- Born: September 21, 1958 (age 67)

Academic background
- Education: University of Kansas (PhD)

Academic work
- Discipline: Psychology
- Sub-discipline: Child psychology
- Institutions: National Autonomous University of Mexico

= Laura Hernández Guzmán =

Mexican psychologist and researcher

Laura Hernández Guzmán (born September 21, 1958) is a Mexican psychologist and researcher at the National Autonomous University of Mexico (UNAM). In addition, Hernández Guzmán is the editor-in-chief of the Mexican Journal of Psychology.

==Education and career==
Hernández Guzmán obtained her Ph.D. in Child and Developmental Psychology at the University of Kansas and her licensure to practice psychology at the National Autonomous University of Mexico (UNAM).

Hernández Guzmán has served on editorial boards of several journals, including serving as the editor-in-chief of the Mexican Journal of Psychology and the editor-in-chief of the International Journal of Psychology. She was the first Latin American to serve as editor-in-chief of the International Journal of Psychology.

Hernández Guzmán works as a level three researcher with the National System of Researchers (Sistema Nacional de Investigadores) and is a level D member of the Program of the Full-Time Academic Staff Performance Program (Programa de Primas al Desempeño del Personal Académico de Tiempo Completo; PRIDE).

As of 2021, she works as a Spanish international editor for Cambridge University Press’ Behavioral and Cognitive Psychotherapy as well as a tutor for the doctorate in psychology and has been appointed as a full-time C-class professor since 1981 at UNAM.

==Research==
Some of Hernández Guzmán’s most recent research has focused on children and anxiety, as well as effectively treating anger. In 2015, Hernández Guzmán and her team’s Angry Thoughts Scale was added to the American Psychological Association (APA) database. The scale assumes that thoughts, feelings, and actions are linked to anger, which allows us to know the positive effects procedures similar to this have in the treatment of anger or similar emotions.

Hernández Guzmán has discussed how child anxiety is often confused with depression due to the shared symptoms, which also contributes to them being diagnosed interchangeably. Given that 30% of children present internalized anxiety or depressive symptoms, it is important to distinguish the two. If an anxiety disorder is left untreated, it may lead to lower academic performance and may halt the discovery of activities that they enjoy. She states that we need to pay attention to anxious children because if their anxiety is left untreated, they will face worse issues as a result.

== Selected works==
- Albores-Gallo, L., Hernández-Guzmán, L., Hasfura-Buenaga, C., & Navarro-Luna, E. (2016, July 2). Consistencia interna y validez de criterio de la versión mexicana del Child Behavior Checklist 1.5-5 (CBCL/1.5-5).
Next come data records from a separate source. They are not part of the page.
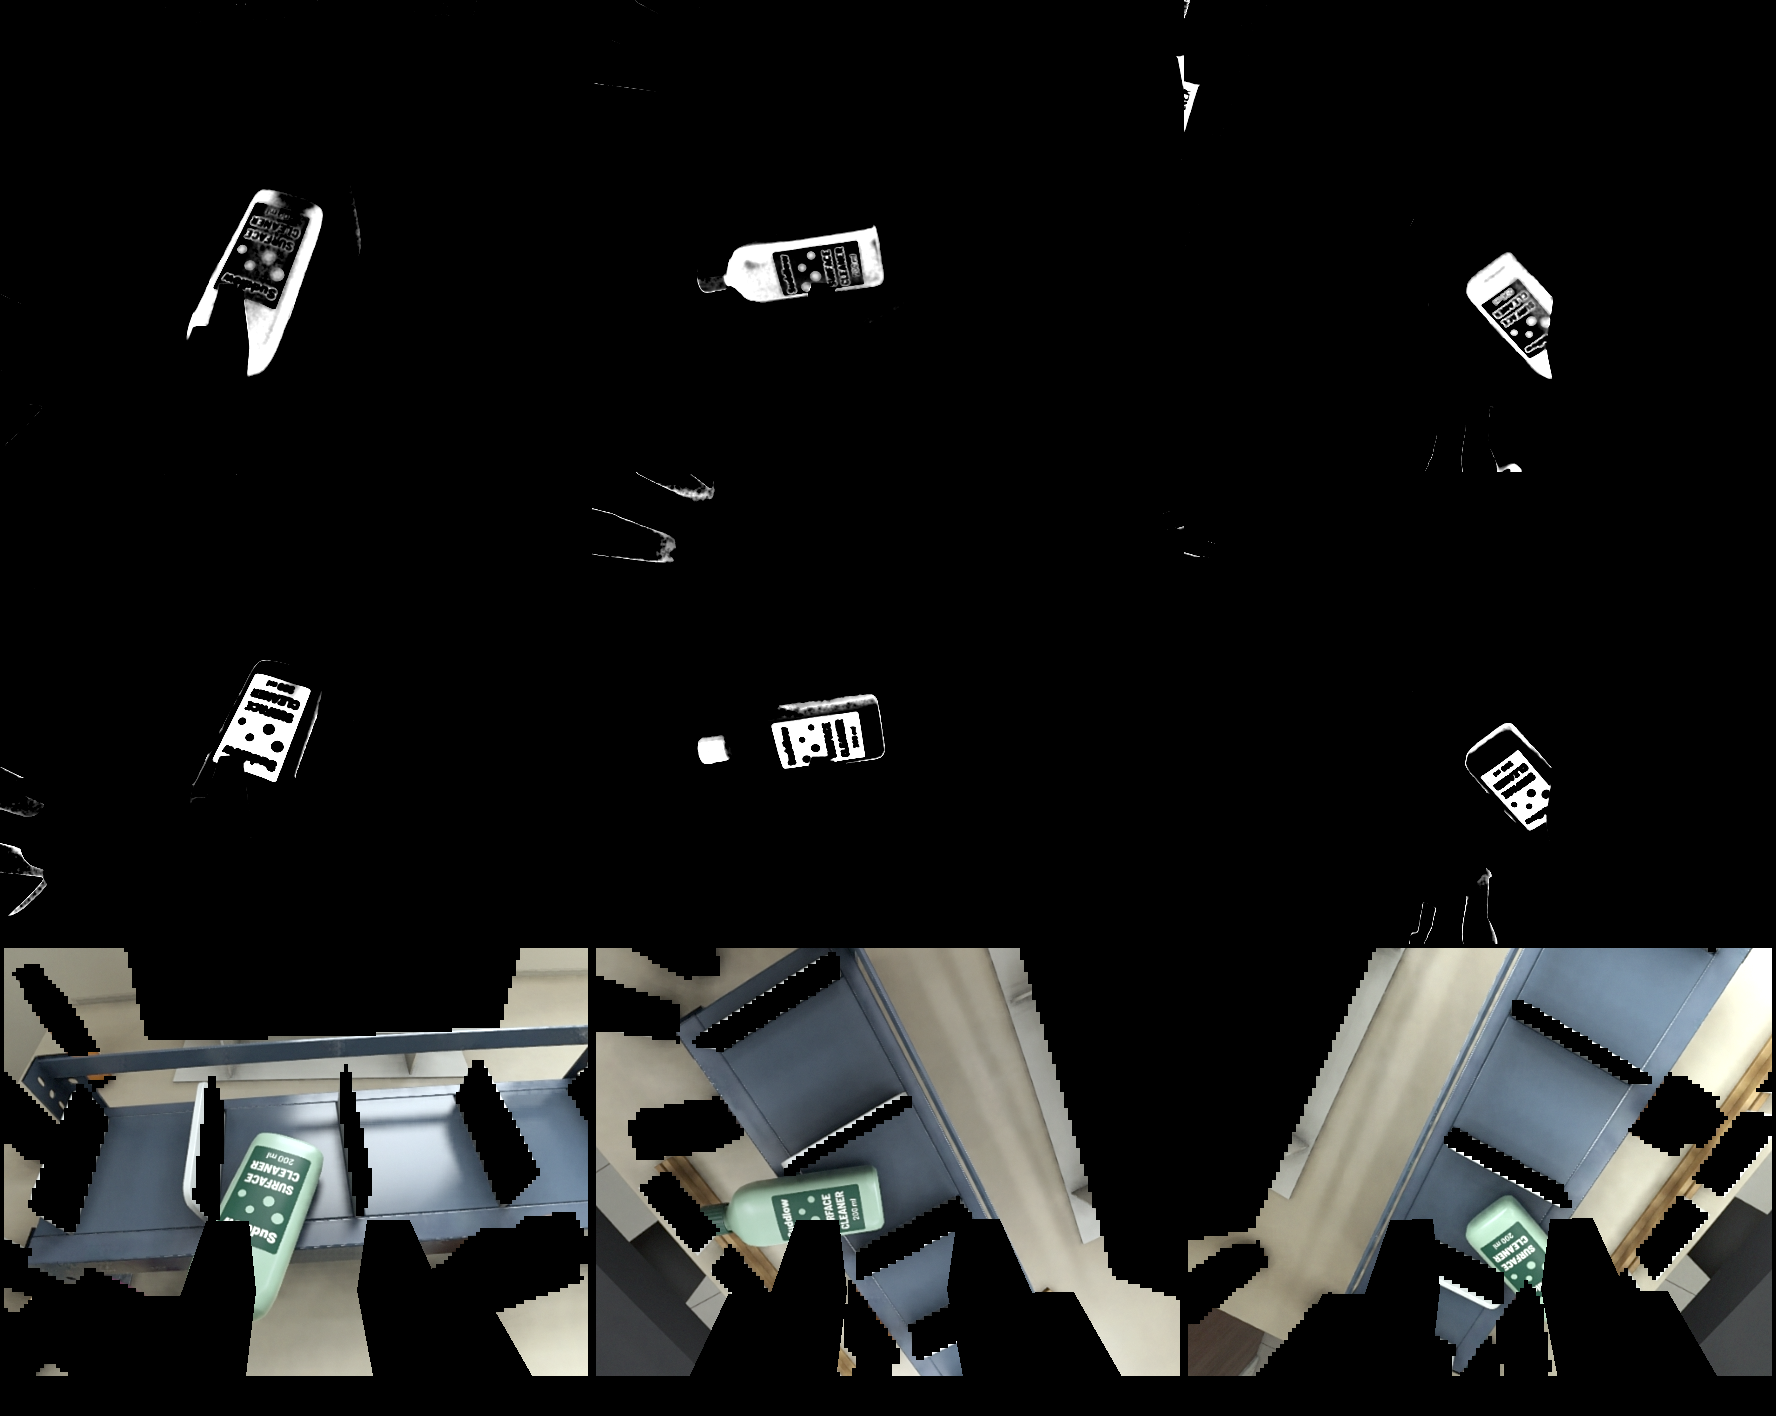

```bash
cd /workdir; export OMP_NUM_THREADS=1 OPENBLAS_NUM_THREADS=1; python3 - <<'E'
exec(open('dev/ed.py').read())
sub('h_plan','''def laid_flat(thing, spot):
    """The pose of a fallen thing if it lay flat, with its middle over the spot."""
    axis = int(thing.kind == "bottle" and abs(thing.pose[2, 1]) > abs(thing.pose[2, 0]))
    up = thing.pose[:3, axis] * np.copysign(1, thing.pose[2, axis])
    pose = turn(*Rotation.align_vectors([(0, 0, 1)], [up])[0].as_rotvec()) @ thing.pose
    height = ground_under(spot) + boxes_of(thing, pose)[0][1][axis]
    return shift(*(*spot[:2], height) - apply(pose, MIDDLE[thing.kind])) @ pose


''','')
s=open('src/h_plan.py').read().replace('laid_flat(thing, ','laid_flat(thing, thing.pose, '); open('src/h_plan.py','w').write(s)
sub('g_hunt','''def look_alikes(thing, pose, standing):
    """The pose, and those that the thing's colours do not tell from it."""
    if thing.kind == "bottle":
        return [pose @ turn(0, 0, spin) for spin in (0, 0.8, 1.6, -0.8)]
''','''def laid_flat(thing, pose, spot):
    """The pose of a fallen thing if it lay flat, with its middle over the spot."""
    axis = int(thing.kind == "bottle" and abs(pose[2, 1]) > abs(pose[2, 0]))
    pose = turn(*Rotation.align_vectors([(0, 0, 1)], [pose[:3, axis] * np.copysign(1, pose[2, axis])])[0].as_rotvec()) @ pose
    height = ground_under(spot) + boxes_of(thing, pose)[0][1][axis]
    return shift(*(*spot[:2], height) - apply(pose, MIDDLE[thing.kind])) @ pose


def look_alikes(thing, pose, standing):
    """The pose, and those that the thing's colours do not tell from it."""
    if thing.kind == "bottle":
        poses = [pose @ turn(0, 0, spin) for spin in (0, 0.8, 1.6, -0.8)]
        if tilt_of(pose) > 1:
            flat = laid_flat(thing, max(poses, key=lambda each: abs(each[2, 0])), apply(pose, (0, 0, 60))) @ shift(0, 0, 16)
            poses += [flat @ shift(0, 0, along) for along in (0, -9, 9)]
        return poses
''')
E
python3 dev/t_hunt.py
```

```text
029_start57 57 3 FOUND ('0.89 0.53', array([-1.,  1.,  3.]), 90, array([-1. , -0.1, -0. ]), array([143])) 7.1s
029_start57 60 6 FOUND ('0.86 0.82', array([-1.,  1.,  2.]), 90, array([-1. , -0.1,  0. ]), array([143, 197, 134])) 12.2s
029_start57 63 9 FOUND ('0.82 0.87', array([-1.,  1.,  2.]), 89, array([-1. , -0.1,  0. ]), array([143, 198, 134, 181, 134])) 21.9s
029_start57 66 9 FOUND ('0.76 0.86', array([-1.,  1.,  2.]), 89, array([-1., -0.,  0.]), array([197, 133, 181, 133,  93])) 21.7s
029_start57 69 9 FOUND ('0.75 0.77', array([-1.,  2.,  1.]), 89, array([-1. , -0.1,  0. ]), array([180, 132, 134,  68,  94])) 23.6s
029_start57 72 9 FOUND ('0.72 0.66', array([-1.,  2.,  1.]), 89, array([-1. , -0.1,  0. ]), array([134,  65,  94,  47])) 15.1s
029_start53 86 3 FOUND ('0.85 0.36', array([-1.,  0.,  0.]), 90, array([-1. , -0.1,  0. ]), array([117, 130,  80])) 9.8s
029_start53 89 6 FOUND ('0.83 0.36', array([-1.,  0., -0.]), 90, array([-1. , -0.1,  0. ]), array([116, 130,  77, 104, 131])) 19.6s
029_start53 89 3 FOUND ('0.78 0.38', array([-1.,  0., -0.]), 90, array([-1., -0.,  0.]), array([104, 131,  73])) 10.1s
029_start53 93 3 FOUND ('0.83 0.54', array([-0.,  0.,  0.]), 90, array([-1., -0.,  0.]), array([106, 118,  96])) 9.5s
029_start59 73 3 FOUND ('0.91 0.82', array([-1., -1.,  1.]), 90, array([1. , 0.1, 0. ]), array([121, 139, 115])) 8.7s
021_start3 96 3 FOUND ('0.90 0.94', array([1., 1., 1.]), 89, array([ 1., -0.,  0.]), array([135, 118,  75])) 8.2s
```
ScienceDirect.
- Alcázar-Olán, R. J., Deffenbacher, J. L. L., Hernández-Guzmán, L., & Acuña, M. E. de la C. (2014, November 1). The Angry Thoughts Scale: Initial Development in a Mexican Sample. Guilford Press Periodicals.
- Alcázar-Olán, R. J., Deffenbacher, J. L., Guzmán, L. H., & Cárdenas, S. J. (2015). High and low trait anger, angry thoughts, and the recognition of anger problems. The Spanish Journal of Psychology, 18, Article E84.
- Contreras-Valdez, J. A., Hernández-Guzmán, L., & Freyre, M.-Á. (2015). Validez de constructo del Inventario de Depresión de Beck II para adolescentes [Construct validity of the Beck Depression Inventory II in adolescents]. Terapia Psicológica, 33(3), 195–203.
- Contreras-Valdez, J. A., Hernández-Guzmán, L., & Freyre, M.-Á. (2016, May 18). Body dissatisfaction, self-esteem, and depression in girls with obesity. Science Direct.
- Hernández-Guzmán, Laura & Gonzalez-Montesinos M., Manuel & México, D & Raúl, J & Alcázar, Raul. (2013). revista Parental Practices Scale for Children* Escala de Prácticas Parentales para Niños Escala de Práticas Parentais para Crianças Graciela Bermúdez-Ornelas Miguel-Ángel Freyre. Revista Colombiana de Psicologia. 22. 151-161.
- Márquez-Caraveo, María Elena, Hernández-Guzmán, Laura, Aguilar Villalobos, Javier, Pérez-Barrón, Verónica, & Reyes-Sandoval, Marina. (2007). Datos psicométricos del EMBU-I “Mis memorias de crianza” como indicador de la percepción de crianza en una muestra de adolescentes de la Ciudad de México. Salud mental, 30(2), 58-66.
- Seyler, A., Hernández-Guzmán, L., Miguel-Ángel, F., González-Montesinos, M., & Sullivan, M. J. L. (2014). Validez de la Escala de Catastrofización del Dolor. Originales.